Deuxièmement, vous pouvez essayer d'insuffler un sentiment de calme dans votre environnement familial et de vous concentrer sur le maintien des liens sociaux . La promotion du calme et de la connectivité semble être essentielle pour surmonter les crises (Hobfoll et al., 2007), et bien que ces stratégies soient généralement appliquées à la gestion des crises mondiales, elles peuvent également aider les individus à faire face au stress et à l’anxiété. Alors, au lieu de vous gaver de Netflix ou de beignets, regardez une vidéo de yoga gratuite sur YouTube ou appelez des amis pour un chat vidéo. Et si vous y parvenez aujourd’hui, récompensez-vous demain. Célébrer chaque victoire sera essentiel pour rester sur la bonne voie.
Enfin, il est important de reconnaître vos émotions . La vie que vous vivez actuellement est radicalement différente de celle que vous meniez il y a à peine un mois. Même si vous ne ressentez pas de stress ou d’inquiétude important, il est important de reconnaître l’ampleur et la rapidité de cette transition ainsi que l’impact qu’elle a eu sur votre fonctionnement. Pour la plupart d’entre nous, c’est la première fois que nous sommes confrontés au fardeau de gérer la famille, le travail et les loisirs dans un seul espace. C’est une entreprise compliquée, même dans les circonstances les plus idéales. Et si vous êtes confiné à la maison, malade ou craignant de tomber malade, préoccupé par la sécurité de votre emploi, vivant dans un appartement exigu et/ou si vous avez de jeunes enfants qui exigent votre temps et votre attention, la complexité de la tâche est multipliée.
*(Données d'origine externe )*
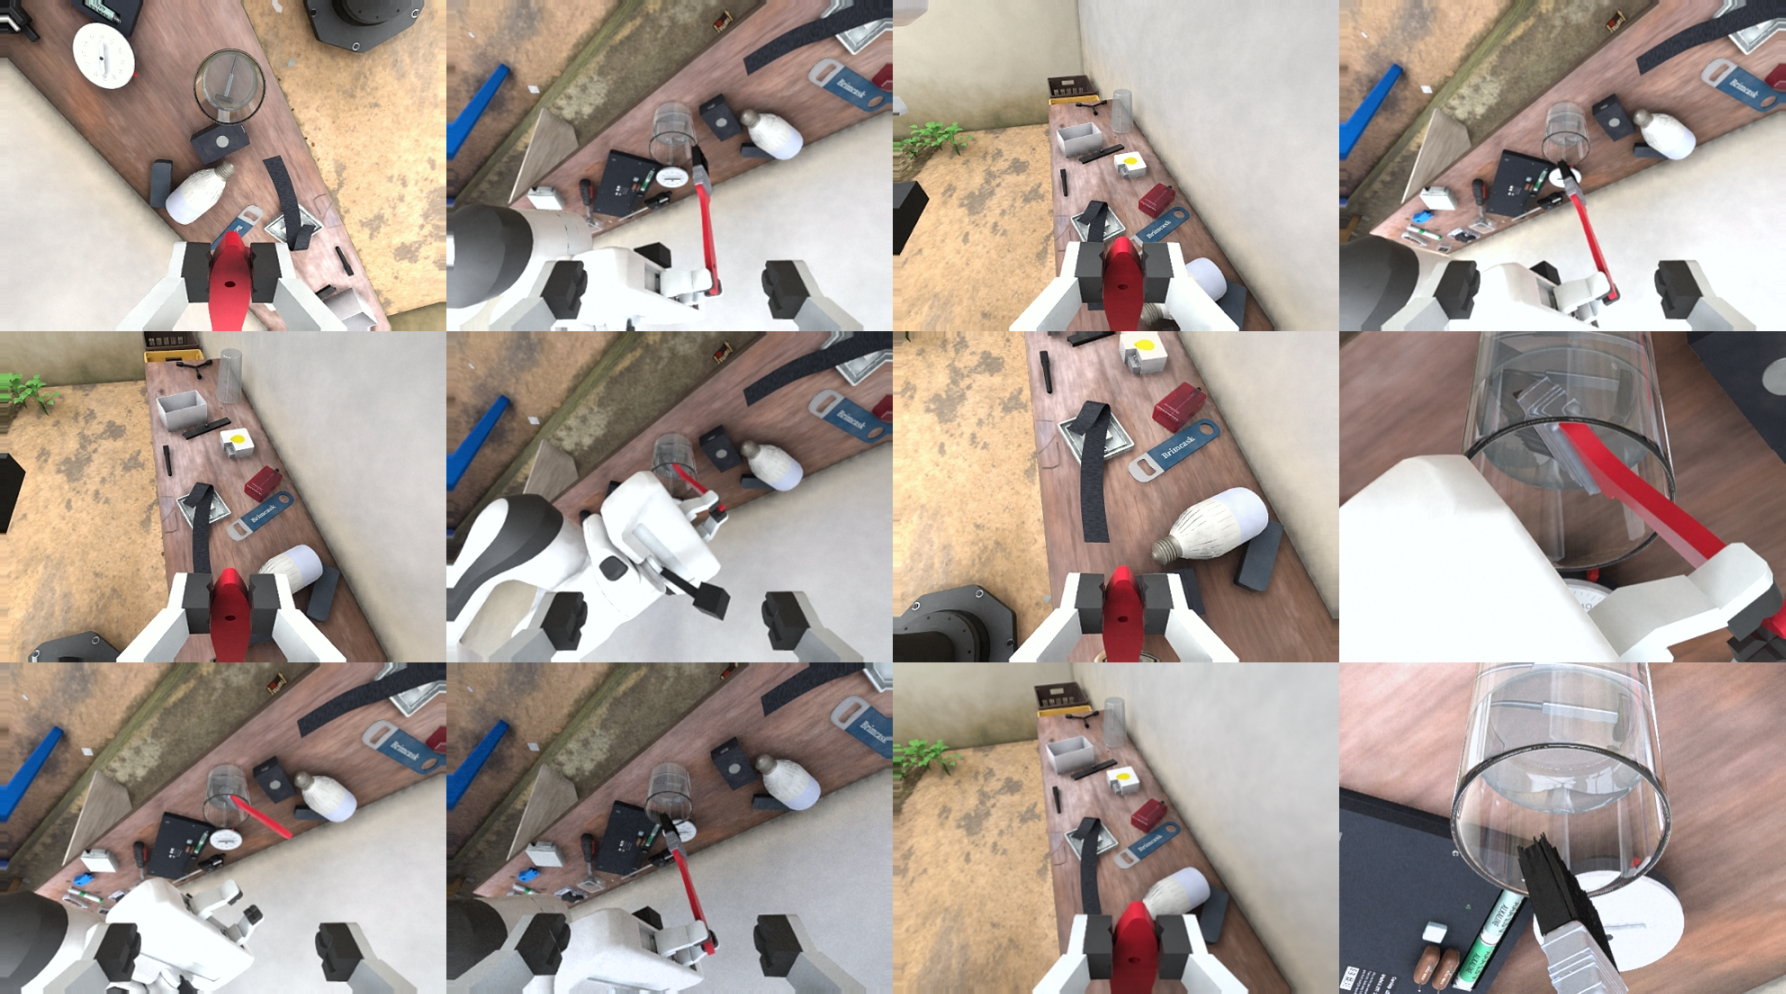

Certes, la transition brutale a changé la façon dont vous vous déplacez dans ce monde. Donnez-vous de la grâce et du temps pour vous adapter à votre nouvelle réalité.
Références
Elliston, KG, Ferguson, SG, Schüz, N. et Schüz, B. (2017). Les indices situationnels et l'environnement alimentaire momentané prédisent le comportement alimentaire quotidien chez les adultes en surpoids et obèses. Psychologie de la santé, 36(4), 337-345. https://doi.org/10.1037/hea0000439
Hobfoll, SE, Spielberger, CD, Breznitz, S., Figley, C., Folkman, S., Lepper-Green, B., Meichenbaum, D., Milgram, NA, Sandler, I., Sarason, I. et van der Kolk, B. (1991). Stress lié à la guerre :Gérer le stress de la guerre et d'autres événements traumatisants. Psychologue américain, 46(8), 848-855. https://doi.org/10.1037/0003-066X.46.8.848
Hobfoll, SE, Watson, P. et Bell. C.C., Bryant, R.A., Brymer, M.J., Friedman, M.J., Friedman, M., Gersons, B.P.R., de Jong, J.T.V., Layne, CM, Maguen, S., Neria, Y., Norwood, A.E., Pynoos, R.S., Reissman, D., Ruzek, JI, Shalev, AY, Solomon, Z., Steinberg, AM et Ursano, RJ (2007). Cinq éléments essentiels de l'intervention contre les traumatismes de masse immédiats et à moyen terme :preuves empiriques. Psychiatrie :processus interpersonnels et biologiques, 70(4), 283-315.